Why Being a Go Giver Disrupts Sales and Your Competition, Fast

Bob Burg

Mark S A Smith: I met our guest, Bob Burg, for the first time in 1990 at a National Speakers’ Association convention, where he conducted a breakout session that blew my mind. I had never seen someone deliver a high-content speech without notes, without a PowerPoint deck, without some kind of a prompter. I wanted to be like that guy. So Bob’s powerful idea was shifting your focus from getting, to giving; that is creating value for others. It’s the simplest, most fulfilling and most effective path to success in business and in life and why I’ve invited him to be a guest on the Selling Disruption Show.

His book, “The Go-Giver,” has sold more than 500,000 copies so far, has been translated into 21 different languages and he’s written a number of other books selling more than a million copies across all of those. Through the years, Bob’s influenced my view of selling, contributed ideas to my books and been a great inspiration. Thank you Bob for joining me and for being my hero.

Bob Burg: Well, Mark, my absolute pleasure. Thank you for those very kind words. I’m a huge fan of yours as well as you know and as I’ve told you and I love following your wisdom, reading your articles and books, and thank you for having me on with you.

Mark S A Smith: It’s a delight. You know, the key thing that you showed me all those decades ago was that traditional sales methods have been about manipulating and taking and you flip that on its head. Tell me about how you came about to being the go-giver master.

Bob Burg: First, I was very fortunate to be born to parents, wonderful people, who embodied the go-giver philosophy if you will. It’s not a term that we thought or that was used but I noticed that they always, in everything they did, they focused on others. They provided value to others. And I think for a while, especially when I first got into sales I got away from that a little bit but then fortunately came back to it. I remember one incident in particular, some advice I received from what we call a “drive-by mentor.”

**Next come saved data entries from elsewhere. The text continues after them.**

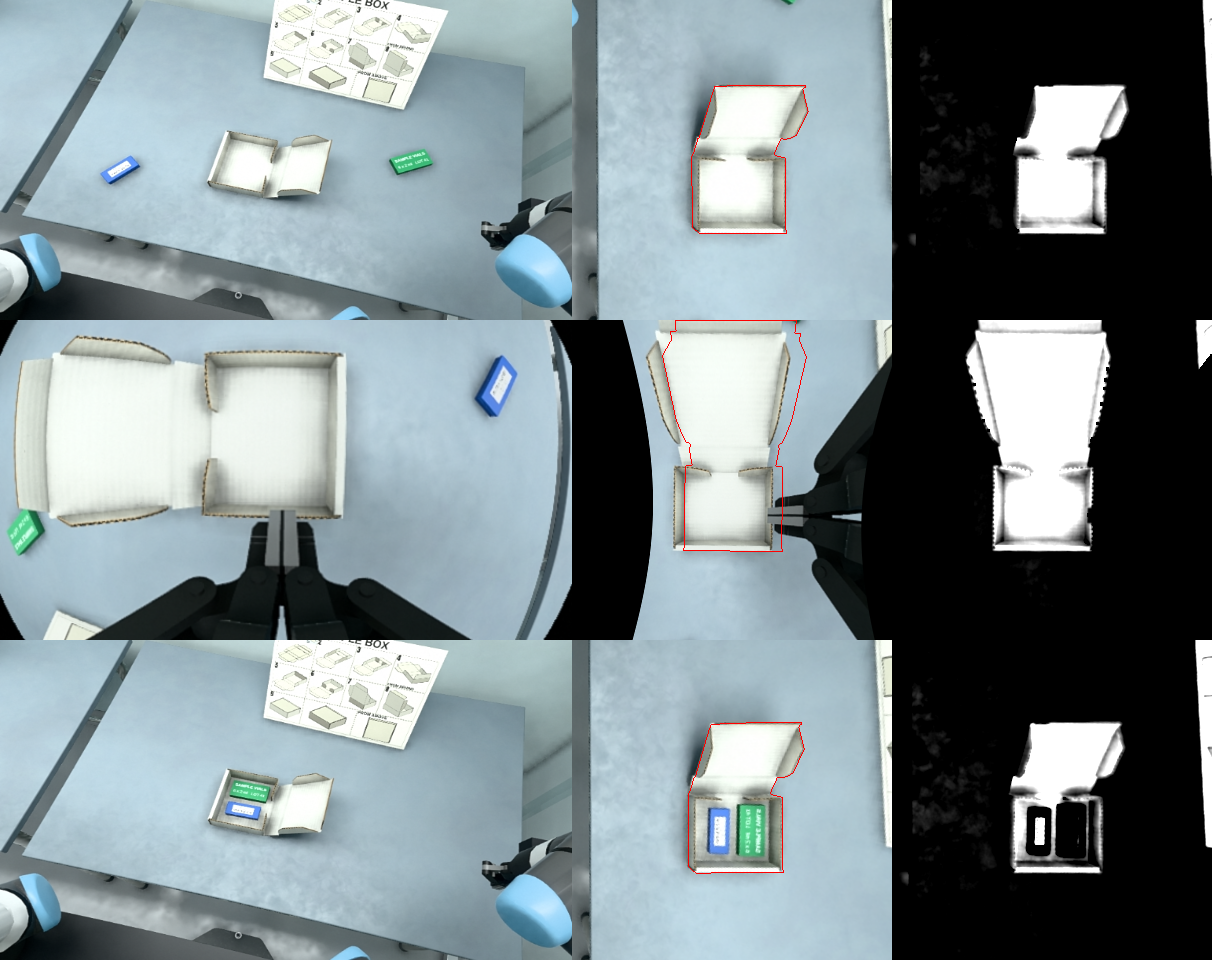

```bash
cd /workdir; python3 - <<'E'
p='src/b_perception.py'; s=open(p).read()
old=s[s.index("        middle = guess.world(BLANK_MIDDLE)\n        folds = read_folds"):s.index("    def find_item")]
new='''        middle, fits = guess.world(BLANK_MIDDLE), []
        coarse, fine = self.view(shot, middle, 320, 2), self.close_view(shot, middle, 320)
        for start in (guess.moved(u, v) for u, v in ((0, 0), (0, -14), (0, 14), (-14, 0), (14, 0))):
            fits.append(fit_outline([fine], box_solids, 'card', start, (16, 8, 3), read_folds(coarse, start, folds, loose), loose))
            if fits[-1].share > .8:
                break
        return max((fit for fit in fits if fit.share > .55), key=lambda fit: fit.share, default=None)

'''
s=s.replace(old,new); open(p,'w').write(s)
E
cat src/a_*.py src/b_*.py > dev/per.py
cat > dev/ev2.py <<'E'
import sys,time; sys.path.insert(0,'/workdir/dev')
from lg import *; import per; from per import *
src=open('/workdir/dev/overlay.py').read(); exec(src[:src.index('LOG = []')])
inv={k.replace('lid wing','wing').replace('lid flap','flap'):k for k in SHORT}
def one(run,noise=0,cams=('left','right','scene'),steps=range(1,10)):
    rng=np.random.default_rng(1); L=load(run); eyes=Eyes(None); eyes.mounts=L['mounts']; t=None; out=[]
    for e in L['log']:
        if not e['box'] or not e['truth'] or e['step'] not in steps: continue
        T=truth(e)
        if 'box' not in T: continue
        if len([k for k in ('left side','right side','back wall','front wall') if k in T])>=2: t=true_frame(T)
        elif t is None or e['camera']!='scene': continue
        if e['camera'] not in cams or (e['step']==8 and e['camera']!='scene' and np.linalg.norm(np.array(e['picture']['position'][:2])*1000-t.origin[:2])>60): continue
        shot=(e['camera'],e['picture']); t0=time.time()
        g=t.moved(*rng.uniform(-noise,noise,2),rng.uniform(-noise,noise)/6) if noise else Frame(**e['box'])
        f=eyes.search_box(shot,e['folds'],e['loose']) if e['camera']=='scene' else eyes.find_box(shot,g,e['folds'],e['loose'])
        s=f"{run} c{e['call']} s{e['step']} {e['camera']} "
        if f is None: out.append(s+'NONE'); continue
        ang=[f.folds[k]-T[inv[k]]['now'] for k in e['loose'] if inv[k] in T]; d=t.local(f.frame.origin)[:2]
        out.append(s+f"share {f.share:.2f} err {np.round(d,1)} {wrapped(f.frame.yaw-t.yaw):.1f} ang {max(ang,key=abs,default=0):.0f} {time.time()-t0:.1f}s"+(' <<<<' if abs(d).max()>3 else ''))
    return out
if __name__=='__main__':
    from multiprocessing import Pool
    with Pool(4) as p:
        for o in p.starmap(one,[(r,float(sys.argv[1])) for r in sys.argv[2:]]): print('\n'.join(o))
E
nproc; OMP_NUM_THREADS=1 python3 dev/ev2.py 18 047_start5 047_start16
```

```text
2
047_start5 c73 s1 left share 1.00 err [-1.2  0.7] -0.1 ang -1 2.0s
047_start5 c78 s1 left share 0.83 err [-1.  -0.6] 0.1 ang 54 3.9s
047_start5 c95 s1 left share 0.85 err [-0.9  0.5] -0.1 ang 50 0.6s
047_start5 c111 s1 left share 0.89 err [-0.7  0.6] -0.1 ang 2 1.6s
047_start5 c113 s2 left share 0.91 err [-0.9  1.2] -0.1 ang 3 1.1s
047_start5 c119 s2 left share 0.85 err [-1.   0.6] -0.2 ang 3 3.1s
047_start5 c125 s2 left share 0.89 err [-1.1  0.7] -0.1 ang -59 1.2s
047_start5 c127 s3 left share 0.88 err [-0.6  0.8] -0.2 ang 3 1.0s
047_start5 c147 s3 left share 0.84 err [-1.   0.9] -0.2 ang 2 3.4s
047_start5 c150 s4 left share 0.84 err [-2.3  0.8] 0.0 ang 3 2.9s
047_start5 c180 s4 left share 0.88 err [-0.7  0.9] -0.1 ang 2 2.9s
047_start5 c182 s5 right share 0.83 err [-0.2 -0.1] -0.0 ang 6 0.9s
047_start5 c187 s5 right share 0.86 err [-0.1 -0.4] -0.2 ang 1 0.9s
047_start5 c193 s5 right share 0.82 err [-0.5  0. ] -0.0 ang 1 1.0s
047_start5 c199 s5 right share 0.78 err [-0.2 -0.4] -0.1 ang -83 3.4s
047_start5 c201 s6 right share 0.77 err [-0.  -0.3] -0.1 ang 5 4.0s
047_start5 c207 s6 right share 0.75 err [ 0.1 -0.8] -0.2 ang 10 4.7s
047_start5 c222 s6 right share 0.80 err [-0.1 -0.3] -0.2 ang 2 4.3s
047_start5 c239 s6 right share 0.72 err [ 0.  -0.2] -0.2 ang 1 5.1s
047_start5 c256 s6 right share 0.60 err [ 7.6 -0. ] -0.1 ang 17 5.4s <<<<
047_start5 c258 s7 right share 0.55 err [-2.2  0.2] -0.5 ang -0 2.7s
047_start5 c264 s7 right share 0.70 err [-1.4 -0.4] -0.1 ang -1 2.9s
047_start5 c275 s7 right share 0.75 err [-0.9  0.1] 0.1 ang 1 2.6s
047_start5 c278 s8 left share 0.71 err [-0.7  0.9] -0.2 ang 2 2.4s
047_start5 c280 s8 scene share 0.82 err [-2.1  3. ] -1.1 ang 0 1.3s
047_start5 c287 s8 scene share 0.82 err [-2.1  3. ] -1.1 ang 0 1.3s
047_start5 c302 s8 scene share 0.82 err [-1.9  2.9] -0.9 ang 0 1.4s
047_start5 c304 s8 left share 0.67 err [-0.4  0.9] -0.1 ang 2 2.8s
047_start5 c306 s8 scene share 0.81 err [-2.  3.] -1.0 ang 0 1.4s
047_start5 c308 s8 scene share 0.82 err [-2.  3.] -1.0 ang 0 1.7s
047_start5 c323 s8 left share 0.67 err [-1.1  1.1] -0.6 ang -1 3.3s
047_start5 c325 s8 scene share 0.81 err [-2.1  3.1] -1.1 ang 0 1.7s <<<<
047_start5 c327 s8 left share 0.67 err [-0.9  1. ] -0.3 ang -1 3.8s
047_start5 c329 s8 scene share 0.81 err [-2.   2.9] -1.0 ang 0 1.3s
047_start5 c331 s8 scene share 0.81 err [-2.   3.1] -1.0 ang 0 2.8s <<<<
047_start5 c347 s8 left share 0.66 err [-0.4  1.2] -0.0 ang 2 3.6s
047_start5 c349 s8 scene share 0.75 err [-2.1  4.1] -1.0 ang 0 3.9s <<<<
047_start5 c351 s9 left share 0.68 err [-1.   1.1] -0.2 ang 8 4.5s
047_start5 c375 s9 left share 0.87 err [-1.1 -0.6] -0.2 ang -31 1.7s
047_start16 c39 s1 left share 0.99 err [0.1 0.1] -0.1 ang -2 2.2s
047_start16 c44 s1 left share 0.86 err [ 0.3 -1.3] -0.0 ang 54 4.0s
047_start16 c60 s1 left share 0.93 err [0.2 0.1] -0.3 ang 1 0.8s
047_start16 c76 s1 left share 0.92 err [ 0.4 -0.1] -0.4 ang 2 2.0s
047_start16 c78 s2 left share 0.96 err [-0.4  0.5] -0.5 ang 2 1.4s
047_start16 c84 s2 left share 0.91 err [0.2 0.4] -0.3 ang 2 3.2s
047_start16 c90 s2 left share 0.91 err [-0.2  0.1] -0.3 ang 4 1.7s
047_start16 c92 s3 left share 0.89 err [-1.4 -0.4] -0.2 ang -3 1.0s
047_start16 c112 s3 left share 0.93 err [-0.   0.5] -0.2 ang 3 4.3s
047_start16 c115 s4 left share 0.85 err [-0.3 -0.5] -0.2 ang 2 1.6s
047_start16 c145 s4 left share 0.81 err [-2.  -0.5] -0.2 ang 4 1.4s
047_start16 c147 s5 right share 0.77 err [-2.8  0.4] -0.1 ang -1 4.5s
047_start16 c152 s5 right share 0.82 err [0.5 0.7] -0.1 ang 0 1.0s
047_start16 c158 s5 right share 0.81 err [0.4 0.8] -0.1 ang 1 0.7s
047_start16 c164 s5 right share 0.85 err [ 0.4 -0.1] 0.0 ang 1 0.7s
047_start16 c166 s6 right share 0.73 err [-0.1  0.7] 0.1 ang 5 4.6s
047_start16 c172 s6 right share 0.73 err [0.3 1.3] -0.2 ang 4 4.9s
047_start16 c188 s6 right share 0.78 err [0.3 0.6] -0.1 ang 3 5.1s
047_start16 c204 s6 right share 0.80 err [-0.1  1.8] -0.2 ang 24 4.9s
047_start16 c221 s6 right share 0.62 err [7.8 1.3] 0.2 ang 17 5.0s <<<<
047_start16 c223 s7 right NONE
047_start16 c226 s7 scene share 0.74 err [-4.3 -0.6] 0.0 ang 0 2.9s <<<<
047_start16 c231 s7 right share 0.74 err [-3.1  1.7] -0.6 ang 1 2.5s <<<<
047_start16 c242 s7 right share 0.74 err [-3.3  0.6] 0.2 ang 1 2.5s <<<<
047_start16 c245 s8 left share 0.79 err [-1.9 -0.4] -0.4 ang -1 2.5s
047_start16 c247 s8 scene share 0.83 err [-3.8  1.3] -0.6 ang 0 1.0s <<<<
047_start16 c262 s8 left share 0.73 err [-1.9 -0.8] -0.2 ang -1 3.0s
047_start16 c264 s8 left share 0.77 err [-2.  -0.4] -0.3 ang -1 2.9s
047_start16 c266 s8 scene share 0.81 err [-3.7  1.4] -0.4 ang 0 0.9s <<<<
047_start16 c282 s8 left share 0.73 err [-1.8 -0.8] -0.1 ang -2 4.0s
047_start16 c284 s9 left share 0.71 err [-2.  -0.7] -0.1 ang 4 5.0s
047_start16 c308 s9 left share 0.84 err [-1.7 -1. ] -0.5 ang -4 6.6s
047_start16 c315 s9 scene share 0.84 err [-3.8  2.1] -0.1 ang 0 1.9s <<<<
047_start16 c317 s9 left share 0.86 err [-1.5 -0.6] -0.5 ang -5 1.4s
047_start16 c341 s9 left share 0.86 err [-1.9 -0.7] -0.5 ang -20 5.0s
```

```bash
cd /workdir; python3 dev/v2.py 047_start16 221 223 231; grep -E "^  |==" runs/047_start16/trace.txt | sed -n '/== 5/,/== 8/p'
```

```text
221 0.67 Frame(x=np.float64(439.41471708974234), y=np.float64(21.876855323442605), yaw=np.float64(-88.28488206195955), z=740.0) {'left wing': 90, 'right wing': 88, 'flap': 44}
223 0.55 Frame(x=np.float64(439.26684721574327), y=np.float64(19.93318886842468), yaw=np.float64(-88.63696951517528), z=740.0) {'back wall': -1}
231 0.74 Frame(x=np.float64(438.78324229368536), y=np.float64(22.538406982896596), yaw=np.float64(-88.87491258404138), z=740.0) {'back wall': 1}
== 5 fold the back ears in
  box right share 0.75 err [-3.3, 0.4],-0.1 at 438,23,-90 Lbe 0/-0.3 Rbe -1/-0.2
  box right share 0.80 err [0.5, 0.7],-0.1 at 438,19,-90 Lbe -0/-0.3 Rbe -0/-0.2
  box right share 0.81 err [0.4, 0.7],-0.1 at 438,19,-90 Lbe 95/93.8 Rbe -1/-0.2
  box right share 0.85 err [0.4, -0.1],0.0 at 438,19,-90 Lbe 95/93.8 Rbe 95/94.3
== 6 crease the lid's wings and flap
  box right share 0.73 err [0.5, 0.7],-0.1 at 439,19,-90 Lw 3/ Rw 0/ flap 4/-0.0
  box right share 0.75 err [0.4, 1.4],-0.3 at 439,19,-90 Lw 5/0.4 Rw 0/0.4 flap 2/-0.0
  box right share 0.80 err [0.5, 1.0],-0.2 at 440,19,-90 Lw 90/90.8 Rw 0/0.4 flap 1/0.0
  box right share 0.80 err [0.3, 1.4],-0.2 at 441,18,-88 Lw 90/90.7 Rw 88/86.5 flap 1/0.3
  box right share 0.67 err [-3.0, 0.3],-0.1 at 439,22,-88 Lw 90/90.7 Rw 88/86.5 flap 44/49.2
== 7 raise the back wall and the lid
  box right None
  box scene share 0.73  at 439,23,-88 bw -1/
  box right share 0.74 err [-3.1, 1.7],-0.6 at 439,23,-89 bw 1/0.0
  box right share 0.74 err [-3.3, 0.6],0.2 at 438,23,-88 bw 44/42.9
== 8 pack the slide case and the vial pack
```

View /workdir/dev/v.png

This is someone who you may not have known and maybe never heard from again, never saw again but they happened to come along at just the right time to give you a piece of advice that was just game-changing for you. I was working for a company at the time, it was a high-ticket item and I remember coming back to the office and I guess I looked kind of discouraged because it was a non-selling appointment. Not purposely non-selling, but non-selling nonetheless and I think he saw me sort of as a Joe, the main character in “The Go-Giver,” who was a upcoming, ambitious, aggressive, salesperson who had great potential but still hadn’t come close to realizing it.

And he said, “Burg, can I give you some advice?” And I said, “Yes, absolutely.” This is the guy I saw around every so … An older guy, I think he retired soon after that, he wasn’t even in sales. I think he was in the engineering department or something. Nice guy. And I said, “Yes, absolutely.” He said, “If you want to make a lot of money in sales, don’t have making money as your target. Your target is serving others.”